Tuesday, December 20, 2011

Baroque Bach on a Glass Harp

Or otherwise known as "Tickling the Wine Glasses". An absolutely commanding performance of Bach's famous Toccata and Fugue in D minor, Bach-Werke-Verzeichnis 565 by the Glass Duo.


Toccata in D-, BWV 565


Fugue in D-, BWV 565

Thanks to my "brother from a different mother"...Paris Saizan who originally found this.

Saturday, December 17, 2011

I Believe In Father Christmas (Greg Lake)



Pretty much sums up Christmas for me. It's become too commercialized in my viewpoint.

People pissin' on seats. Ah Fuck The Cutesie Rhyme.

Screw the cute sign on the wall...here's the one that's going up in the bathroom wall...if I had a public use restroom.

"If you sprinkle when you pee
It's the grossest thing you'll see
Don't be a filthy pig, be sweet
F*ng goddamnit; wipe the seat.
Cause if you don't, you're a jerk
Make the cleaners have to work
You chose to skip it, you ugly troll.
They should shove your head in the toilet bowl!!!"

Friday, December 9, 2011

Internment, Confusion and the Japanese Apology to Canadian Veterans

Japan Apologizes for Treatment of Canadian Prisoners of War

Ignorant Dumbfucks on Yahoo Canada who commented about Japanese Brutality and then proceeded to tar Canadians Interned in Interior and Ontario Internment Camps with the Same Brush

Even after 70 years and incarceration in Slocan/New Denver etc, etc...to white people, we're still "Japs". The whole goddamned Japanese apology to Canadian soldiers brought out a mountain of hatred towards Japanese of all nationalities, whether we were born in Canada or elsewhere. Things haven't changed worth shit. It doesn't matter that I've spent the entirety of my life in Canada (I was born in Edmonton), to most white Canadians, I'm still a JAP and when I get little ol' white ladies telling me how good I speak English, it makes my blood boil.

What white people don't seem to get is that we were Canadian citizens. It wasn't the fact that Canada interned Japanese...they interned Canadians. What the Japanese did in the Pacific, what Japanese did in Burma, China, Korea and the Philippines was reprehensible, but it has no bearing to what Canadians did to other Canadians whose only difference was that we had olive complexions and slant eyes. We Canadians had nothing to do with it. And people need to stop the comparisons. The only connection that we had to Japan's atrocities was that our ancestors came from that country and that's a pretty tenuous connection indeed.

The Americans of our extraction got a chance to prove their loyalty in the end.
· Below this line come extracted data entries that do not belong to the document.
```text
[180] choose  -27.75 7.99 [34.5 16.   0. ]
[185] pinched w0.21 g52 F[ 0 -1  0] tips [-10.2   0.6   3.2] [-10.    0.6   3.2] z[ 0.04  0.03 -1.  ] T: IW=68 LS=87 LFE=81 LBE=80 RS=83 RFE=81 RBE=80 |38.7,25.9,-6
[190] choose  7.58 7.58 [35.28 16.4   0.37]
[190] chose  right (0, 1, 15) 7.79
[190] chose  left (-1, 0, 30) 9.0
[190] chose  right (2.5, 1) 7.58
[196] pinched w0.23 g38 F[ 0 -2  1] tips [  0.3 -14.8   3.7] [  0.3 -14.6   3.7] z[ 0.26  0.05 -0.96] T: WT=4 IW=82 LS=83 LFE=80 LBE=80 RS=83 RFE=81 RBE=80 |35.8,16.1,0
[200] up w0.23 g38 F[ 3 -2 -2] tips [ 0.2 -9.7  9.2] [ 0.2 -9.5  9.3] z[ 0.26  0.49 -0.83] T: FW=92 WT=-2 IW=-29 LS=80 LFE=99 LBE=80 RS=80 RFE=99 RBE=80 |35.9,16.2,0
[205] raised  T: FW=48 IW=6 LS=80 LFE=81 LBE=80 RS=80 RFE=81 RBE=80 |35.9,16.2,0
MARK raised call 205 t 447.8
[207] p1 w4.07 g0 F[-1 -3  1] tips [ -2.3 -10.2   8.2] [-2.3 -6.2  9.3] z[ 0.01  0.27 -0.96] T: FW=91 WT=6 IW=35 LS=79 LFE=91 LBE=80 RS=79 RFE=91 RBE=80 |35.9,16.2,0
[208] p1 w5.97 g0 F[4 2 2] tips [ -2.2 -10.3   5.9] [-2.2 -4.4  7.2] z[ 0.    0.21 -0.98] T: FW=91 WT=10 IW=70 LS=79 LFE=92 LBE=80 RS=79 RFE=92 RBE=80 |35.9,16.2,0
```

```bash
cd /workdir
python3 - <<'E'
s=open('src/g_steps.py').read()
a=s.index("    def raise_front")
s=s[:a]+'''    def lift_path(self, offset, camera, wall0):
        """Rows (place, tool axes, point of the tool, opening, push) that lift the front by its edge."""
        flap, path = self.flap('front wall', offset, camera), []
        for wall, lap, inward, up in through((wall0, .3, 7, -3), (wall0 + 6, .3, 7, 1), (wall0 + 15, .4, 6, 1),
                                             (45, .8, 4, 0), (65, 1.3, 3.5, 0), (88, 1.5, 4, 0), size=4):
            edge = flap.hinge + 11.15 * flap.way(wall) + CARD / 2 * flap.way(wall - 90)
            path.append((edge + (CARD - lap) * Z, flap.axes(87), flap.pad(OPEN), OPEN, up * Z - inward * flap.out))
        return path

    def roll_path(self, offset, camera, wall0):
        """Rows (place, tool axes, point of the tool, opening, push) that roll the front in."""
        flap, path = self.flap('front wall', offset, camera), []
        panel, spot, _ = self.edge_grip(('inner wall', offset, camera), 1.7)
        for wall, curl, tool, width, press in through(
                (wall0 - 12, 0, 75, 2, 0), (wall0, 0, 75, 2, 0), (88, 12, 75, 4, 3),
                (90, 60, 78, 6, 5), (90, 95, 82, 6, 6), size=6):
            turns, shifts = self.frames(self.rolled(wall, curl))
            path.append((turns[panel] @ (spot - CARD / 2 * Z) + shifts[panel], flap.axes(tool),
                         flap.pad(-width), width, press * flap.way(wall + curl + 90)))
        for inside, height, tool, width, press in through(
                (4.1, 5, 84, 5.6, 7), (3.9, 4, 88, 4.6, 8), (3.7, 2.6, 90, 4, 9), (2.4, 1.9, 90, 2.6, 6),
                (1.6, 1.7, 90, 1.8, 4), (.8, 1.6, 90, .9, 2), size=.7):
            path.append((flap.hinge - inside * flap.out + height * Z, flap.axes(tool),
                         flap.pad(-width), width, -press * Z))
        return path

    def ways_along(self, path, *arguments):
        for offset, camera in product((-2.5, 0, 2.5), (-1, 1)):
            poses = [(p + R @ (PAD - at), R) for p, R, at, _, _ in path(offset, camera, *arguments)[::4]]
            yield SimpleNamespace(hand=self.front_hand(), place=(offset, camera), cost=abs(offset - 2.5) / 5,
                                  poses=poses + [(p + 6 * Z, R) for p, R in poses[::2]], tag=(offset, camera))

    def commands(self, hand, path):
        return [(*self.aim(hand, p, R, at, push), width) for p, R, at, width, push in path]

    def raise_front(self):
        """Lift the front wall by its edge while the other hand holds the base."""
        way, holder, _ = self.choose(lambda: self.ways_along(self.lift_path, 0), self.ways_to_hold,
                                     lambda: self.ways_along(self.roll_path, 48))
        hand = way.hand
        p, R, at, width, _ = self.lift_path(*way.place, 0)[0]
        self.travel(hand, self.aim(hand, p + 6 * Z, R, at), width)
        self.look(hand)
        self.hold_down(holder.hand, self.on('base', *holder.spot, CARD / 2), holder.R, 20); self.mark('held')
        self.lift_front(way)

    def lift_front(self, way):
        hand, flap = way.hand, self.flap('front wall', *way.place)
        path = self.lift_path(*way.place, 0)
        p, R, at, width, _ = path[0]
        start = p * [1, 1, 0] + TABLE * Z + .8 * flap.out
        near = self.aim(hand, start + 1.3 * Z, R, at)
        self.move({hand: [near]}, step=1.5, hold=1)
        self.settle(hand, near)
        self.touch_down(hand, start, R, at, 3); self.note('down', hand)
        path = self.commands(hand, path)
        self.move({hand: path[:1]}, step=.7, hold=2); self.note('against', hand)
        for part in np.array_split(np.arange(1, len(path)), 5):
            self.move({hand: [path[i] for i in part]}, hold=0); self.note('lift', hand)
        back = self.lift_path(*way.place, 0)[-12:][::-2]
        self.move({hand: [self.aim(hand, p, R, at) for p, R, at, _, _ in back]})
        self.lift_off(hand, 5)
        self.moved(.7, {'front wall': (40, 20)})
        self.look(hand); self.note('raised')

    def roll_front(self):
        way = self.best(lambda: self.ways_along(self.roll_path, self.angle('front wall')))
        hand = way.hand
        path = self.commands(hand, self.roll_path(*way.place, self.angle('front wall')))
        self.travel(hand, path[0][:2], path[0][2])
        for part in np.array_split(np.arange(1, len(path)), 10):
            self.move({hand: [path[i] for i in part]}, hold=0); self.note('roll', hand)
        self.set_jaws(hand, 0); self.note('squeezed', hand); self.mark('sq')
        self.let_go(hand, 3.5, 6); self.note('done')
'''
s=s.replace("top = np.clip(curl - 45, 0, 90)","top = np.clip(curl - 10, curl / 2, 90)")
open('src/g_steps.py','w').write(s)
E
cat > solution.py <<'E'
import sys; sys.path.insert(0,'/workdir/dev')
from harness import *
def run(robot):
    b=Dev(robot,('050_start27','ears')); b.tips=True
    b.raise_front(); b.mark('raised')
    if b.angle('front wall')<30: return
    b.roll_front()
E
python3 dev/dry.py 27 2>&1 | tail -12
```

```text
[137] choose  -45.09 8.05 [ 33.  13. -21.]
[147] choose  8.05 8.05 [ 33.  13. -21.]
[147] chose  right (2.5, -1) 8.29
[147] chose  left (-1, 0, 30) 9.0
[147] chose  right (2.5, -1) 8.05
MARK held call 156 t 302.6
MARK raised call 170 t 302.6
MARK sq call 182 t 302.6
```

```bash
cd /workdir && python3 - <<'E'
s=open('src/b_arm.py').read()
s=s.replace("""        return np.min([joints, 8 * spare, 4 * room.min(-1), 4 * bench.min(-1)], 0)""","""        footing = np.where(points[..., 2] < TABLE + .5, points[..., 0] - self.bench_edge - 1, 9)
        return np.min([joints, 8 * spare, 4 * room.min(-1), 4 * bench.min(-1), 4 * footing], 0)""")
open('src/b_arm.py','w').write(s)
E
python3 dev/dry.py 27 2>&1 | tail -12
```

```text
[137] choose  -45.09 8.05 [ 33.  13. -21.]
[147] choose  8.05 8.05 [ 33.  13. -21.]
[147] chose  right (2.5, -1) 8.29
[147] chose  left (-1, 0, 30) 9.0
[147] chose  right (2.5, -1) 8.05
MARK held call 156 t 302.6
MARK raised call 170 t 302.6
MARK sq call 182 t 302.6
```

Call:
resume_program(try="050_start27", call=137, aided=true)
They had their 442nd Regimental Combat Team of the 100th Battalion. They rescued the Lost Battalion in Italy. They received 21 Medals of Honor (the single highest number for one battalion), won 52 Distinguished Service Crosses less the 19 that were upgraded to the MoH. 1 Distinguished Service Medal, 560 Silver Stars of which 28 had oak leaf clusters (2nd award), 22 Legion of Merit Medals, 15 Soldier`s Medals, 4000 Bronze Stars including one that was upgraded to the Medal of Honor) and of those 4000 Bronze Stars, there were 1200 Oak Leaf Clusters for a second award) - one Bronze Star was upgraded to a Silver Star, and 9486 Purple Hearts. They bled and died for the United States of America, all the while their families were being treated like criminals for the crime of looking like the "enemy".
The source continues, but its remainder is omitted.